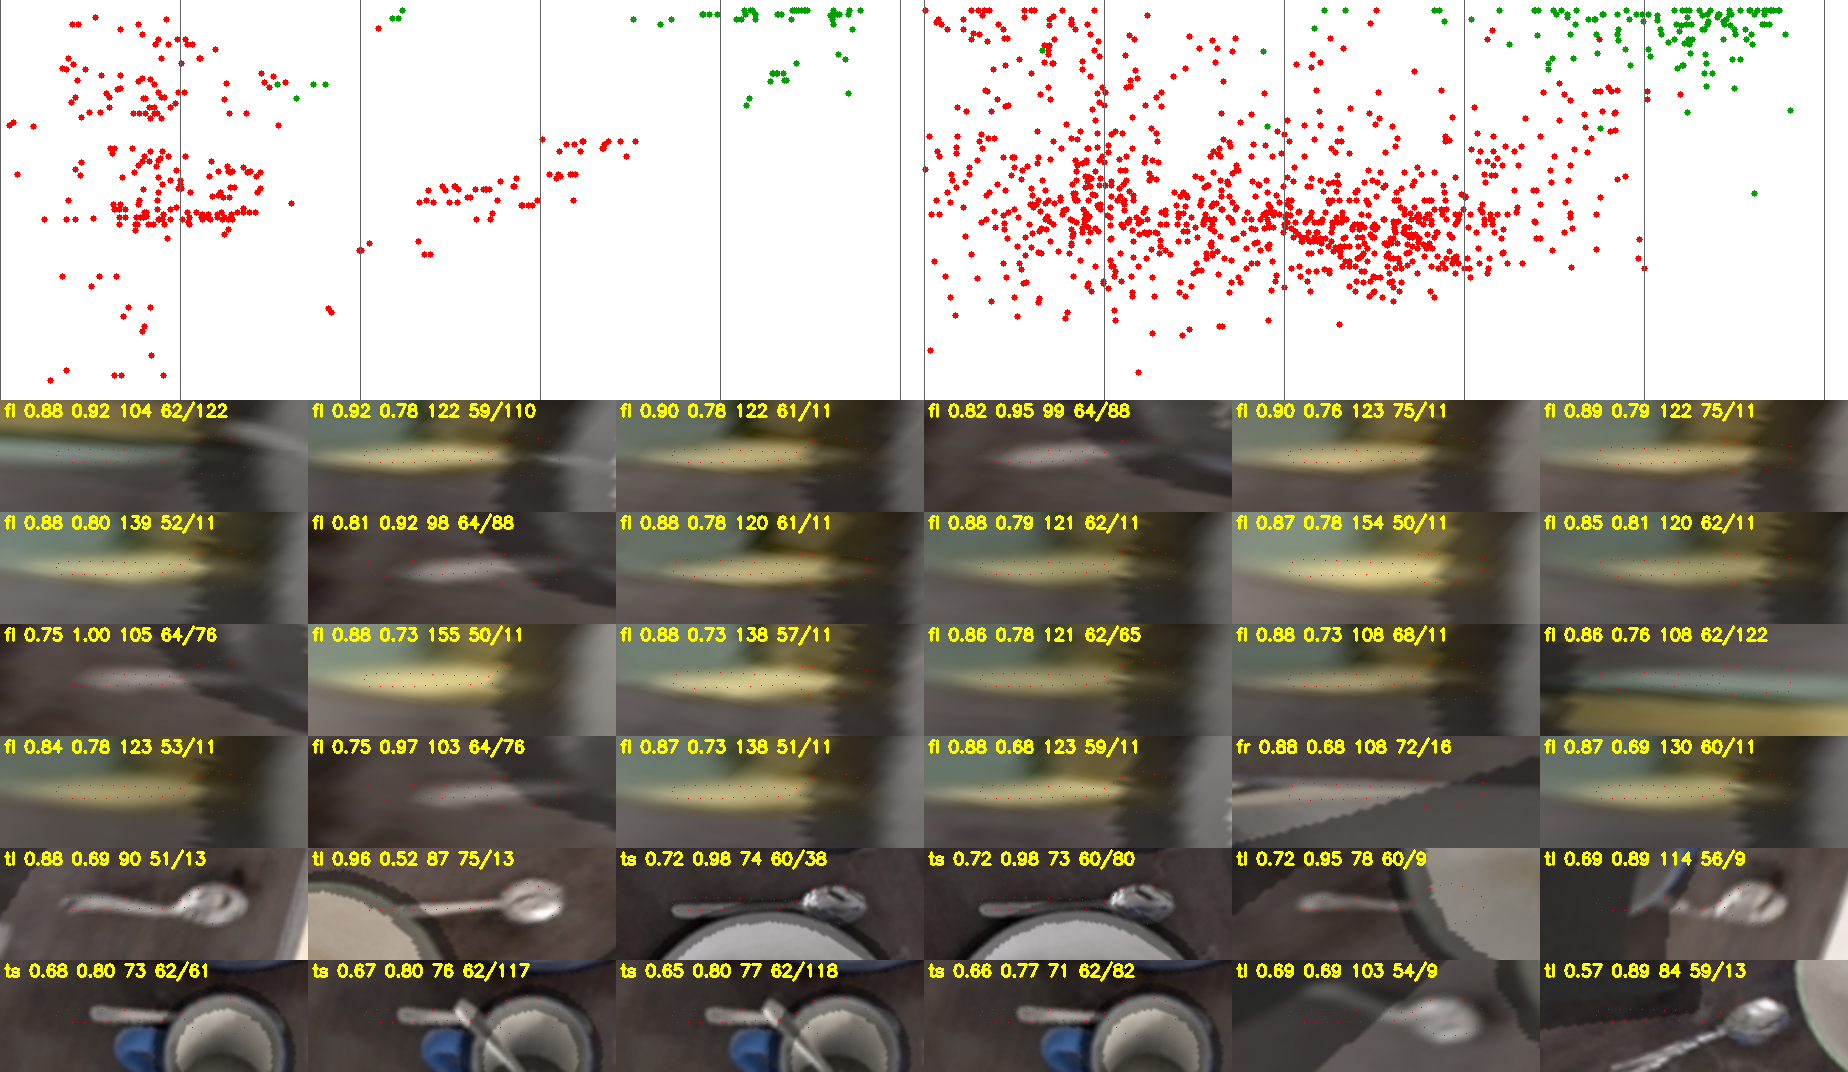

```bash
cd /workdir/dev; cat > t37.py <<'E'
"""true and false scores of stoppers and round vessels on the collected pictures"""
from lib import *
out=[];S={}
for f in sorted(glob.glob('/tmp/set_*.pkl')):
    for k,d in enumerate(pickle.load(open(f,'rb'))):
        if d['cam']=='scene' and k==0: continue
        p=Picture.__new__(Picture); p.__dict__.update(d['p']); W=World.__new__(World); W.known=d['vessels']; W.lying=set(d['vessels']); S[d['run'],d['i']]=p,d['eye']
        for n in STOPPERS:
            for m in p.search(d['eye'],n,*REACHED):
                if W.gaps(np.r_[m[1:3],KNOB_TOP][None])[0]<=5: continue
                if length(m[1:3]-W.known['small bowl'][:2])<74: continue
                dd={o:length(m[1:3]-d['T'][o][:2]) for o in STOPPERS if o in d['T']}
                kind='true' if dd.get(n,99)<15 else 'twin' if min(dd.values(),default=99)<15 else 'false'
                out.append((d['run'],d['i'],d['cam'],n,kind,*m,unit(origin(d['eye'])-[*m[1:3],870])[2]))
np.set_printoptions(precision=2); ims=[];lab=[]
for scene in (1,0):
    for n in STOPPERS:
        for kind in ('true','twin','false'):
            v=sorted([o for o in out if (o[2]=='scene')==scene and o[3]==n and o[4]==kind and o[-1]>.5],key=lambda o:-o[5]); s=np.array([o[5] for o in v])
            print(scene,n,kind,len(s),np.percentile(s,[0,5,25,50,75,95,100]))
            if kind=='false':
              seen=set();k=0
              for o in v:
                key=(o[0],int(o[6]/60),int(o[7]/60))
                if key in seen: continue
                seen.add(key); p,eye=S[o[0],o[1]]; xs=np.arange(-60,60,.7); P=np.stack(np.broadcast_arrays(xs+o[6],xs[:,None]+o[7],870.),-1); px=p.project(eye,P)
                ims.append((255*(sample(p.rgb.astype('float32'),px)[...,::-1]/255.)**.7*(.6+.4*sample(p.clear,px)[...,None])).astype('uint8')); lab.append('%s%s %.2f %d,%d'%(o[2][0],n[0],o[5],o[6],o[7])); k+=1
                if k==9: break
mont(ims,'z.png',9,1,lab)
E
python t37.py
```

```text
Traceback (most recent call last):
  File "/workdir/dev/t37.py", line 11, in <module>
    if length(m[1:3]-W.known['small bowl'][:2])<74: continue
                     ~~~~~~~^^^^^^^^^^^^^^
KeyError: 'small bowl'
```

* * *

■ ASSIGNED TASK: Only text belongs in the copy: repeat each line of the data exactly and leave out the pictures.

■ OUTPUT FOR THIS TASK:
```bash
cd /workdir/dev; cat > t37.py <<'E'
"""true and false scores of stoppers and round vessels on the collected pictures"""
from lib import *
out=[];S={}
for f in sorted(glob.glob('/tmp/set_*.pkl')):
    for k,d in enumerate(pickle.load(open(f,'rb'))):
        if d['cam']=='scene' and k==0: continue
        p=Picture.__new__(Picture); p.__dict__.update(d['p']); W=World.__new__(World); W.known=d['vessels']; W.lying=set(d['vessels']); S[d['run'],d['i']]=p,d['eye']
        for n in STOPPERS:
            for m in p.search(d['eye'],n,*REACHED):
                if W.gaps(np.r_[m[1:3],KNOB_TOP][None])[0]<=5: continue
                if length(m[1:3]-W.known['small bowl'][:2])<74: continue
                dd={o:length(m[1:3]-d['T'][o][:2]) for o in STOPPERS if o in d['T']}
                kind='true' if dd.get(n,99)<15 else 'twin' if min(dd.values(),default=99)<15 else 'false'
                out.append((d['run'],d['i'],d['cam'],n,kind,*m,unit(origin(d['eye'])-[*m[1:3],870])[2]))
np.set_printoptions(precision=2); ims=[];lab=[]
for scene in (1,0):
    for n in STOPPERS:
        for kind in ('true','twin','false'):
            v=sorted([o for o in out if (o[2]=='scene')==scene and o[3]==n and o[4]==kind and o[-1]>.5],key=lambda o:-o[5]); s=np.array([o[5] for o in v])
            print(scene,n,kind,len(s),np.percentile(s,[0,5,25,50,75,95,100]))
            if kind=='false':
              seen=set();k=0
              for o in v:
                key=(o[0],int(o[6]/60),int(o[7]/60))
                if key in seen: continue
                seen.add(key); p,eye=S[o[0],o[1]]; xs=np.arange(-60,60,.7); P=np.stack(np.broadcast_arrays(xs+o[6],xs[:,None]+o[7],870.),-1); px=p.project(eye,P)
                ims.append((255*(sample(p.rgb.astype('float32'),px)[...,::-1]/255.)**.7*(.6+.4*sample(p.clear,px)[...,None])).astype('uint8')); lab.append('%s%s %.2f %d,%d'%(o[2][0],n[0],o[5],o[6],o[7])); k+=1
                if k==9: break
mont(ims,'z.png',9,1,lab)
E
python t37.py
```

```text
Traceback (most recent call last):
  File "/workdir/dev/t37.py", line 11, in <module>
    if length(m[1:3]-W.known['small bowl'][:2])<74: continue
                     ~~~~~~~^^^^^^^^^^^^^^
KeyError: 'small bowl'
```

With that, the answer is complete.